Enfin, on observe aussi un réveil en Afrique. De nombreux pays africains penchent du côté russe, de même que l’Arabie Saoudite, qui est pourtant un vieil allié des Etats-Unis. Après la débâcle afghane, ce pays commence à réfléchir et à prendre ses distances avec les Etats-Unis. Il est ainsi prêt à vendre son pétrole en yuans aux Chinois et non plus en dollars. Quant à l’Amérique Latine, on voit que le Brésil, l’Argentine, le Mexique, la Bolivie, Cuba, Venezuela, le Nicaragua mais aussi le Mexique sont aussi assez favorables à la Russie.

L’Europe, le Japon et les Etats-Unis se sont félicités en disant qu’ils avaient réalisé l’union sacrée contre la Russie. Or, en regardant de près la carte du monde, la situation est très différente. Seuls 37 pays ont adopté de sanctions économiques contre la Russie alors que 150 pays s’en sont bien gardé.
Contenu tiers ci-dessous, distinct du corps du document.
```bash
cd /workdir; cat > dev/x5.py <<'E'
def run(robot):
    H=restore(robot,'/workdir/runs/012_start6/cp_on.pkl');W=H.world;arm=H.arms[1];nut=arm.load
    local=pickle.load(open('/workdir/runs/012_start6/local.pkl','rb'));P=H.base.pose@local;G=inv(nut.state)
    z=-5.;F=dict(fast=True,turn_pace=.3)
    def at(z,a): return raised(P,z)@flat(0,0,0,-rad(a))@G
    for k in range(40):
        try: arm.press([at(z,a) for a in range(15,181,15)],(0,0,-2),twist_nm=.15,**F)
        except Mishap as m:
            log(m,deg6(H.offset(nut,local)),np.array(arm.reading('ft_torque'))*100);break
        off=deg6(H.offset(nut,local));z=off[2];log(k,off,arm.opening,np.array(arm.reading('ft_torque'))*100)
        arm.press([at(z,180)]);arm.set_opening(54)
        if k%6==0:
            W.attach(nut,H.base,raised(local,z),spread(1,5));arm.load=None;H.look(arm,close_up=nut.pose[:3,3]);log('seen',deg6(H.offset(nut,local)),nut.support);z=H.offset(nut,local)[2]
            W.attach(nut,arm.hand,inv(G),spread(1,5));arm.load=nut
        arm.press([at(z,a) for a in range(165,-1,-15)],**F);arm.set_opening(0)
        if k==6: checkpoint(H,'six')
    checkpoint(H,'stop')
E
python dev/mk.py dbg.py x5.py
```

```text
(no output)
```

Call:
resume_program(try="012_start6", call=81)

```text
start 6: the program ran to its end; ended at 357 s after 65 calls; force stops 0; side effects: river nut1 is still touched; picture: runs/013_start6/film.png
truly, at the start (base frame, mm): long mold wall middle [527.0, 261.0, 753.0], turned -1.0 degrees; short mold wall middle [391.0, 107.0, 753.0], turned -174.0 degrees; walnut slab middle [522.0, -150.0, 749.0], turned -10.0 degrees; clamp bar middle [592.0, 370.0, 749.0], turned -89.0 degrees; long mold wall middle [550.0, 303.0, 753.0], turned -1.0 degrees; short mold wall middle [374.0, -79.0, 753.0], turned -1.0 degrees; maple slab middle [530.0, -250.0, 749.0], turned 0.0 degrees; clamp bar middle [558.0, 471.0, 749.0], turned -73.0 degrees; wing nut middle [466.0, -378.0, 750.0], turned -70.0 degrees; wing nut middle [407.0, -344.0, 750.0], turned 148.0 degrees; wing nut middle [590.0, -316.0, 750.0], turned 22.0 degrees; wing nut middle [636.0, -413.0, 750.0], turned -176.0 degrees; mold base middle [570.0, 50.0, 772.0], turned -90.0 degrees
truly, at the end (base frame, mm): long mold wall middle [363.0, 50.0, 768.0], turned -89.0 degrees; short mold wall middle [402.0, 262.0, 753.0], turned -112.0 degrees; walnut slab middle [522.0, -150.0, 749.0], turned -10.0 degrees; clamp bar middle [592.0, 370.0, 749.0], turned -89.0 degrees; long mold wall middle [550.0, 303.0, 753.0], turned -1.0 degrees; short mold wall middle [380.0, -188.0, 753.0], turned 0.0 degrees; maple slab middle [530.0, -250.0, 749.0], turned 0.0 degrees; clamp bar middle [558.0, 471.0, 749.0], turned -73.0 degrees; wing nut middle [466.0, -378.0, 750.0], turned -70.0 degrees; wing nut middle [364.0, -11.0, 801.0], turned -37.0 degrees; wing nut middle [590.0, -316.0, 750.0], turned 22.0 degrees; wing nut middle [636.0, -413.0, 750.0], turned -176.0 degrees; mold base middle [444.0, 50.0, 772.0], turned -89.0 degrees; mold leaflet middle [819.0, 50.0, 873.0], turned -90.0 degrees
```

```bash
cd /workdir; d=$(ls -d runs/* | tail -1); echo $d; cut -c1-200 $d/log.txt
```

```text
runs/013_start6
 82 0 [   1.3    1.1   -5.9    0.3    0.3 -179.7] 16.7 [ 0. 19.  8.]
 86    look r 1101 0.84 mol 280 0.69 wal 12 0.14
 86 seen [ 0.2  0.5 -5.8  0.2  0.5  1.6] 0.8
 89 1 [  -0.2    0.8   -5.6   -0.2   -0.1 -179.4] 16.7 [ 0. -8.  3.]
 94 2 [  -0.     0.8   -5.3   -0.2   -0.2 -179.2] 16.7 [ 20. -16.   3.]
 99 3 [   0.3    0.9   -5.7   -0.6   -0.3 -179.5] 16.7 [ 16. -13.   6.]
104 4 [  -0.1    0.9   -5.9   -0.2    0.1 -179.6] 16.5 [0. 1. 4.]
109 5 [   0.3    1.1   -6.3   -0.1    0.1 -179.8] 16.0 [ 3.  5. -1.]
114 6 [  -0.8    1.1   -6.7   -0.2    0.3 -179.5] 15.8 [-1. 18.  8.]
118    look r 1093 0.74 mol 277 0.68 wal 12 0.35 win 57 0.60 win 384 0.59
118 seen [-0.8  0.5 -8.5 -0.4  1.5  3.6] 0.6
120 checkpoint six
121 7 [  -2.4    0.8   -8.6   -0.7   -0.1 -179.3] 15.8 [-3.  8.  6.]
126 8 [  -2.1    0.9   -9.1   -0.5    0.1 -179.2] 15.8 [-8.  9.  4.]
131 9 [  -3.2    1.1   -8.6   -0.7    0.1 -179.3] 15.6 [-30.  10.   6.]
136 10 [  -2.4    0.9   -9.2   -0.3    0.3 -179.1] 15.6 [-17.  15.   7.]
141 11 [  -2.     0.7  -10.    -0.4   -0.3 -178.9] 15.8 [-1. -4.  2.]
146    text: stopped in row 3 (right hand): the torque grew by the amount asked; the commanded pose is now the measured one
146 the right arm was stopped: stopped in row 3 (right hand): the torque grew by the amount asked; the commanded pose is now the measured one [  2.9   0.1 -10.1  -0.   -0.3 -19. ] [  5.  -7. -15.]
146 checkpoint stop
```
Conclusion: cette guerre est illimitée dans son spectre et dans son étendue, mais aussi dans le temps. Je pense qu’elle va durer. Elle ne va pas s’arrêter demain. Les opérations militaires vont probablement diminuer, et peut-être cesser dans quelques semaines ou dans quelques mois. Mais les autres domaines de la guerre, économique, culturel, idéologique, vont continuer. Le conflit marque un tournant qui annonce la fin de la globalisation néolibérale liée aux puissances maritimes et le commencement d’une forme nouvelle de globalisation, plus concentrée sur les continents. C’est le début de la fin de la domination de l’empire maritime anglo-saxon, de la Grande-Bretagne et des Etats-Unis, qui sont des îles, par rapport aux puissances continentales, incarnées par la Russie, la Chine, l’Inde, le Pakistan et l’Iran, qui sont des puissances terrestres. On assiste à la revanche des puissances continentales contre les puissances maritimes.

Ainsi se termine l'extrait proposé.